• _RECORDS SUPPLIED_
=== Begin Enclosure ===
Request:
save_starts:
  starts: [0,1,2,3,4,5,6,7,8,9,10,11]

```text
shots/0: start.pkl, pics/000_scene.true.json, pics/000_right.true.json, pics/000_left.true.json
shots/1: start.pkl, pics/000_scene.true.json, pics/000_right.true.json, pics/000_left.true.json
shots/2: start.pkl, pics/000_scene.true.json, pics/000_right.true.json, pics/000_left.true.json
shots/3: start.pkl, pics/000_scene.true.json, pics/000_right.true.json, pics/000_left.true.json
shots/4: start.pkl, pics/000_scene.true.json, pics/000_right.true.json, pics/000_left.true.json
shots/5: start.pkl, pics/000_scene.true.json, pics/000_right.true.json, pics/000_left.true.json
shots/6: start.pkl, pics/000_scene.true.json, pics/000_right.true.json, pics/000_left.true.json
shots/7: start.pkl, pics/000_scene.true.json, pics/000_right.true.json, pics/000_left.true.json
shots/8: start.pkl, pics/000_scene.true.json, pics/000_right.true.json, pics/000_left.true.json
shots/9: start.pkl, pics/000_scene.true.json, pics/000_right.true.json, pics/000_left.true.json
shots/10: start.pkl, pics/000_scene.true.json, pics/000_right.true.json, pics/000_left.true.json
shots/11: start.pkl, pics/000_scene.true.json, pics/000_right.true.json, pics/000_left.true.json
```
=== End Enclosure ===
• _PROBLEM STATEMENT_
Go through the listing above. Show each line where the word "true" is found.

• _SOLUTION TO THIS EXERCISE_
shots/0: start.pkl, pics/000_scene.true.json, pics/000_right.true.json, pics/000_left.true.json
shots/1: start.pkl, pics/000_scene.true.json, pics/000_right.true.json, pics/000_left.true.json
shots/2: start.pkl, pics/000_scene.true.json, pics/000_right.true.json, pics/000_left.true.json
shots/3: start.pkl, pics/000_scene.true.json, pics/000_right.true.json, pics/000_left.true.json
shots/4: start.pkl, pics/000_scene.true.json, pics/000_right.true.json, pics/000_left.true.json
shots/5: start.pkl, pics/000_scene.true.json, pics/000_right.true.json, pics/000_left.true.json
shots/6: start.pkl, pics/000_scene.true.json, pics/000_right.true.json, pics/000_left.true.json
shots/7: start.pkl, pics/000_scene.true.json, pics/000_right.true.json, pics/000_left.true.json
shots/8: start.pkl, pics/000_scene.true.json, pics/000_right.true.json, pics/000_left.true.json
shots/9: start.pkl, pics/000_scene.true.json, pics/000_right.true.json, pics/000_left.true.json
shots/10: start.pkl, pics/000_scene.true.json, pics/000_right.true.json, pics/000_left.true.json
shots/11: start.pkl, pics/000_scene.true.json, pics/000_right.true.json, pics/000_left.true.json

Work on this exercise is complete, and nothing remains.